Of all the pictures we took in Crested Butte, this one is my very favorite. We had gone to Brick Oven Pizza and enjoyed eating pizza, talking and laughing. I remember sitting in the booth watching my kids, thinking how much I love them and wishing so much that Anne Marie were there also.


September 11, 2010

Are You Ready for Some Football?

Football season is upon us. On Thursday night Jack Henry quarterbacked the Vipers (who, unfortunately, lost to the Colts).




Then last night Lincoln quarterbacked the Oklahoma City Patriots homeschool team, which rolled up a 72-27 victory. Lincoln scored two touchdowns and added a pair of two-point conversions. On the defensive side he had a couple of picks.



Today Lincoln, Jack Henry, and I went to Norman with my dad. The Sooners were 8-point favorites, which I feared might be a tad high. Jack Henry predicted a 28-point win, and indeed we won by 30. The nation's longest home winning streak (now at 32 games) is intact. Coach Stoops is now a ridiculous 68-2 at home and, as I never tire of repeating, Lincoln has been to all 70 of them.

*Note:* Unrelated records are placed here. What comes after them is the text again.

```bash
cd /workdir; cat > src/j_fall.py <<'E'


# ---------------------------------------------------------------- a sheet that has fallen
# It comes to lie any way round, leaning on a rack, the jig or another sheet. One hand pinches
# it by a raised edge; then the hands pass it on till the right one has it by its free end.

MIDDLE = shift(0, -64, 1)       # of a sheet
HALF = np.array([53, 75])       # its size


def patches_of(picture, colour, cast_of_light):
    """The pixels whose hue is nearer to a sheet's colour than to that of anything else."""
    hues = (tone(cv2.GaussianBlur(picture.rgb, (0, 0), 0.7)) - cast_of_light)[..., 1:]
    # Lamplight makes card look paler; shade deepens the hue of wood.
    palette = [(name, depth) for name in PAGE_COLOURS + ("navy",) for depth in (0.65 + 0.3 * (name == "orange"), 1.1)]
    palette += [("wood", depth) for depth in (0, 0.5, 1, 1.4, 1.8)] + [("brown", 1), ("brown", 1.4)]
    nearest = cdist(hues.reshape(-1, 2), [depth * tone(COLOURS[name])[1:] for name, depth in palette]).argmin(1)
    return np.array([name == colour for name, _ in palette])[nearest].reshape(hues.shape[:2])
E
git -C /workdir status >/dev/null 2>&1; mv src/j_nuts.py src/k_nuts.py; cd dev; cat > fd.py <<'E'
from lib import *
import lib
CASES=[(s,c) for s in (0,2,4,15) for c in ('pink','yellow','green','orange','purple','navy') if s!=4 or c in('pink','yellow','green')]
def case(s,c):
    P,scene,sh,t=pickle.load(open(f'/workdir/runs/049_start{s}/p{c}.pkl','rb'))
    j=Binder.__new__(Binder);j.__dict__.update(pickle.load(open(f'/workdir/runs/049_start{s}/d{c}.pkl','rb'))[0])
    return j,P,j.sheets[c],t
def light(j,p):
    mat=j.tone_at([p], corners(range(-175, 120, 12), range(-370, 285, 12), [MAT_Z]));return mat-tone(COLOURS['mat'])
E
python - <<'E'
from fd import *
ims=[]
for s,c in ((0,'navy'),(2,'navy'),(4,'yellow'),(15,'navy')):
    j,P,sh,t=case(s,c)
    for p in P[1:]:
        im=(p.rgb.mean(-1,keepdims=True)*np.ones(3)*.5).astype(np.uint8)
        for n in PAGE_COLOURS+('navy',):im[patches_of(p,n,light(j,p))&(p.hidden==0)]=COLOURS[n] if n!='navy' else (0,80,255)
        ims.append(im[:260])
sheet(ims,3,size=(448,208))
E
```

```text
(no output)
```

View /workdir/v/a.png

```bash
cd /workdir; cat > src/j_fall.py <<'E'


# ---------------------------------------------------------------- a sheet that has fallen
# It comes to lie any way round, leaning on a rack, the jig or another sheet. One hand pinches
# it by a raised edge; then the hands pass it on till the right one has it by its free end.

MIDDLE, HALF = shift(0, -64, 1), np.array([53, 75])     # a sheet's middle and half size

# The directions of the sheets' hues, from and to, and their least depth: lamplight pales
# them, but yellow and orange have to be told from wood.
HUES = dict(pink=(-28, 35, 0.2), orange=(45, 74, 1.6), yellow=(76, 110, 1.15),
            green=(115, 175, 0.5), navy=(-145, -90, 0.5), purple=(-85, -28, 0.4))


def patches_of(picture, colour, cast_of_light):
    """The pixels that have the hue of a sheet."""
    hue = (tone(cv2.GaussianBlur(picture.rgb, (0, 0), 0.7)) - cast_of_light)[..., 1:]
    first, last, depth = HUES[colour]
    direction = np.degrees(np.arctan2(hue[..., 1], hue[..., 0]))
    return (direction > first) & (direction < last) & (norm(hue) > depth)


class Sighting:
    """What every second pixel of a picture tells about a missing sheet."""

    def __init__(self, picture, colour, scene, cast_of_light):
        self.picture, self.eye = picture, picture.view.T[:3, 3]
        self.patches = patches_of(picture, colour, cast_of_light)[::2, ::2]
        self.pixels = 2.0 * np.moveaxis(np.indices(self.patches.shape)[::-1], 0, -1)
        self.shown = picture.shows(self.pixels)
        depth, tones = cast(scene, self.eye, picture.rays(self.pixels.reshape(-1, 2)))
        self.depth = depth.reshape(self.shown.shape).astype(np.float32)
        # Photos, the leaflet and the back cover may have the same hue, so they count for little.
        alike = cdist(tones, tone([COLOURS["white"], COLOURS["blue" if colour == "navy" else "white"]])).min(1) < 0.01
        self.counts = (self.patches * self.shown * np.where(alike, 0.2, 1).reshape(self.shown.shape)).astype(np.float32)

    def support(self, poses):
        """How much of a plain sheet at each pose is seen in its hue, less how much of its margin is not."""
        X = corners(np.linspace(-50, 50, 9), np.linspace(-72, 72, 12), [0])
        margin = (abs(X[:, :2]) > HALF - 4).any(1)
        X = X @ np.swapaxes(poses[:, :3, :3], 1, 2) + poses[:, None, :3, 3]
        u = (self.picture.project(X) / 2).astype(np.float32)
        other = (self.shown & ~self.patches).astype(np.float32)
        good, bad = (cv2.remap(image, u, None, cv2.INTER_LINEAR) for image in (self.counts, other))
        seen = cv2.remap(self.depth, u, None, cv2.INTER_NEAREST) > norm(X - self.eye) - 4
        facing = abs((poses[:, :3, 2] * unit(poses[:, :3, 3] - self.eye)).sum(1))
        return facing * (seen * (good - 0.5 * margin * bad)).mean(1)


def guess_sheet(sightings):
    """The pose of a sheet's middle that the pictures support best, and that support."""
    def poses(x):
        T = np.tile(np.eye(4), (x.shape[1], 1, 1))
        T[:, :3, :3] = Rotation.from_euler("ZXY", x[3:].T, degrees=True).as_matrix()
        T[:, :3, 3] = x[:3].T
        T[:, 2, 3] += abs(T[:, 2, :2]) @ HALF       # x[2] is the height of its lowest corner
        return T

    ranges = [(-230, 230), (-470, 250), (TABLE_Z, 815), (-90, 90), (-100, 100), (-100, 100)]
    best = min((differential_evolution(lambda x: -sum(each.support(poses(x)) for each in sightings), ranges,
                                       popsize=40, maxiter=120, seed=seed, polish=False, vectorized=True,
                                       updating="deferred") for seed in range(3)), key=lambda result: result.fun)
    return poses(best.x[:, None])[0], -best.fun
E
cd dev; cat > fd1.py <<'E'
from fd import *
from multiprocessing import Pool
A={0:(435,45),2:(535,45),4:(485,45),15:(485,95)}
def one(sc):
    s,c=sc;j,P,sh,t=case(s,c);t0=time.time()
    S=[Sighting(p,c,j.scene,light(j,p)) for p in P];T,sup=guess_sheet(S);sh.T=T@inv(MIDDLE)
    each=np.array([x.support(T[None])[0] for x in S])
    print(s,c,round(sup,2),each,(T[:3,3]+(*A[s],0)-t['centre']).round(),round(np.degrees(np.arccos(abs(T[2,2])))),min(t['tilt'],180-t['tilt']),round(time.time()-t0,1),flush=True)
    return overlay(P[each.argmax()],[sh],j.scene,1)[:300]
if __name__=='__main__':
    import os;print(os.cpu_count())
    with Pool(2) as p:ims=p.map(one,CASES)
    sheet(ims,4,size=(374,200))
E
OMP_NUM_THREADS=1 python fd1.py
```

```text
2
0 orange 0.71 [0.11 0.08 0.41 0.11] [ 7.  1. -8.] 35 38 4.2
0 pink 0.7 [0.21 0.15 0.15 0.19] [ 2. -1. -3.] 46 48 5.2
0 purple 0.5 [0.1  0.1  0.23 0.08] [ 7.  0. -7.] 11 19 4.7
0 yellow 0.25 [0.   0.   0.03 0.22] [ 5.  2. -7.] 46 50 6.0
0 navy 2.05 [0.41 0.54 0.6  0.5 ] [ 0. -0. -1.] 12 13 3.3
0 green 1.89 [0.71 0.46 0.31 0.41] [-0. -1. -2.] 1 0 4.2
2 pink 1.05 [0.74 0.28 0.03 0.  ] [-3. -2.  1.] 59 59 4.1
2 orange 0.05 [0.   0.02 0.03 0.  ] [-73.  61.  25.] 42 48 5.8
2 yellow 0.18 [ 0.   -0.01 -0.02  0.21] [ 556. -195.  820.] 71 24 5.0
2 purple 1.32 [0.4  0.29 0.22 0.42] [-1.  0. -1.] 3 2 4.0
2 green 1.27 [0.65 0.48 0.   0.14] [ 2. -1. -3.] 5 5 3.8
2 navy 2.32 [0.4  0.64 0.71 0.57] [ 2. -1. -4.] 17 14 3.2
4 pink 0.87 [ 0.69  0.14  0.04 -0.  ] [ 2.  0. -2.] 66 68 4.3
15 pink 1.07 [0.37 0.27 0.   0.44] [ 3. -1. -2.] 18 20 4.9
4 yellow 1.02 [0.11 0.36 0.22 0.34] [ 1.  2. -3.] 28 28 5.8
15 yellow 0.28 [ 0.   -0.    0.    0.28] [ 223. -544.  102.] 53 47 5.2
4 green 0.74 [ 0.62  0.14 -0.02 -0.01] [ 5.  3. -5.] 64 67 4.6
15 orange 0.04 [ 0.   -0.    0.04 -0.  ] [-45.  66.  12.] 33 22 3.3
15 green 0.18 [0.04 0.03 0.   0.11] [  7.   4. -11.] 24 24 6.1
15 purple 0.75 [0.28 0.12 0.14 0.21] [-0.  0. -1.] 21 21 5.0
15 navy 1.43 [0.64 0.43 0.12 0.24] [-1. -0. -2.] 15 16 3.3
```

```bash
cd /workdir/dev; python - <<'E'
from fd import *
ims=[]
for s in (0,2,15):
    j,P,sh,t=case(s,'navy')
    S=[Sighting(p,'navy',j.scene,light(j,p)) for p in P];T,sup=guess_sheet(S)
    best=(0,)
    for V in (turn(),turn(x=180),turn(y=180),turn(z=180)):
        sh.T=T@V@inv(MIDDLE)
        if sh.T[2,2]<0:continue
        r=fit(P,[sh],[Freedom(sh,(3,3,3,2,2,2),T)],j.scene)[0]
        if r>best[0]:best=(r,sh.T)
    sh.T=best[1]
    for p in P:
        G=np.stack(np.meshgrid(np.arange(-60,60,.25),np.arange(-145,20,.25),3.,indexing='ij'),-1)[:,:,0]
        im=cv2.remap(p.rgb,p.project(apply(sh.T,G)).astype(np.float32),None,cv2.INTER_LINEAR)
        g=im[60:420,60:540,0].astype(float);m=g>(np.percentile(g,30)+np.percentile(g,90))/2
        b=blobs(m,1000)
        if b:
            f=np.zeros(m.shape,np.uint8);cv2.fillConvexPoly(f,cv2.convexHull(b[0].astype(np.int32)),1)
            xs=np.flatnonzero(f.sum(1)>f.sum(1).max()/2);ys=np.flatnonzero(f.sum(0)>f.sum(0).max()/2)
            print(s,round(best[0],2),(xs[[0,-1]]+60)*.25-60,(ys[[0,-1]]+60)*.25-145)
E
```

But I Promise to Pay Closer Attention the Next 15 Years

I've been at Oklahoma's conservative think tank for 15 years now, and for several years have run the Oklahoma center-right coalition meeting. I thought I had a reasonably decent grasp of the situation. Then comes the startling news yesterday that "Jari Askins is an Oklahoma conservative." Bewildered (and more than a little embarrassed), I pounded my desk and bellowed at a hapless intern, "Why wasn't I informed of this?!"

September 10, 2010

'Like a Dog'

Is Mr. Obama a Labrador Deceiver, a BullShih Tzu, or an Open-Border Collie? Here is an entertaining video about our thin-skinned president.

September 09, 2010

'A Long-Term Waste of Money'

The Journal Record editorialized against State Question 744 today, calling the measure "a long-term waste of money" and saying "it’s clear that the proposed formula will not improve classroom performance."

Now where do they get off saying something crazy like that?



September 08, 2010

Patriots Win Opener

Congratulations to the Oklahoma City Patriots homeschool football team for defeating Oklahoma Christian Academy 44-20 on Friday. I'm pleased to report that Patriots quarterback Lincoln Dutcher completed a 67-yard touchdown pass and also scored on a two-point conversion (photo here).

[Photo credit: Drew Harmon, Edmond Sun]

Movie Opens October 15

Not That It's Just Free Babysitting or Anything

FOX 23 in Tulsa reports that one Tulsa mom 
is breathing a sigh of relief now that her son Brody, 4, has entered public school. "It definitely has cut our childcare costs in half," Moore said. "Your child has to go somewhere and when you drop them off in the morning, you know they're going to be safe."
Oh yeah, safety is all but guaranteed.

September 07, 2010

Especially When You Remember Who Is Paying Whose Salary

Janice Shaw Crouse writes today about the tendency of some colleges to demonstrate a "derogatory attitude toward parents."
These attacks against parenting are another attempt to intimidate parents into surrendering their influence to that of supposedly "superior" intellectuals and professional "educators" who know what's best for our children. ... There is no reason for parents to accede to the condescending and patronizing attitudes of those who believe that parents are superfluous in their children's lives once they reach college age.

September 06, 2010

Putting the 'Glory' in Old Glory

I received a surprising amount of pushback recently when I posted something that seemed (to me) self-evident: the American flag has no place in church.

Now that Glenn Beck has everyone all stirred up again, and Christians must once again "beware the idolatry of a Christless civil religion," let me ask this question: Does the U.S. flag merit a "position of superior prominence" to the Creator of the universe?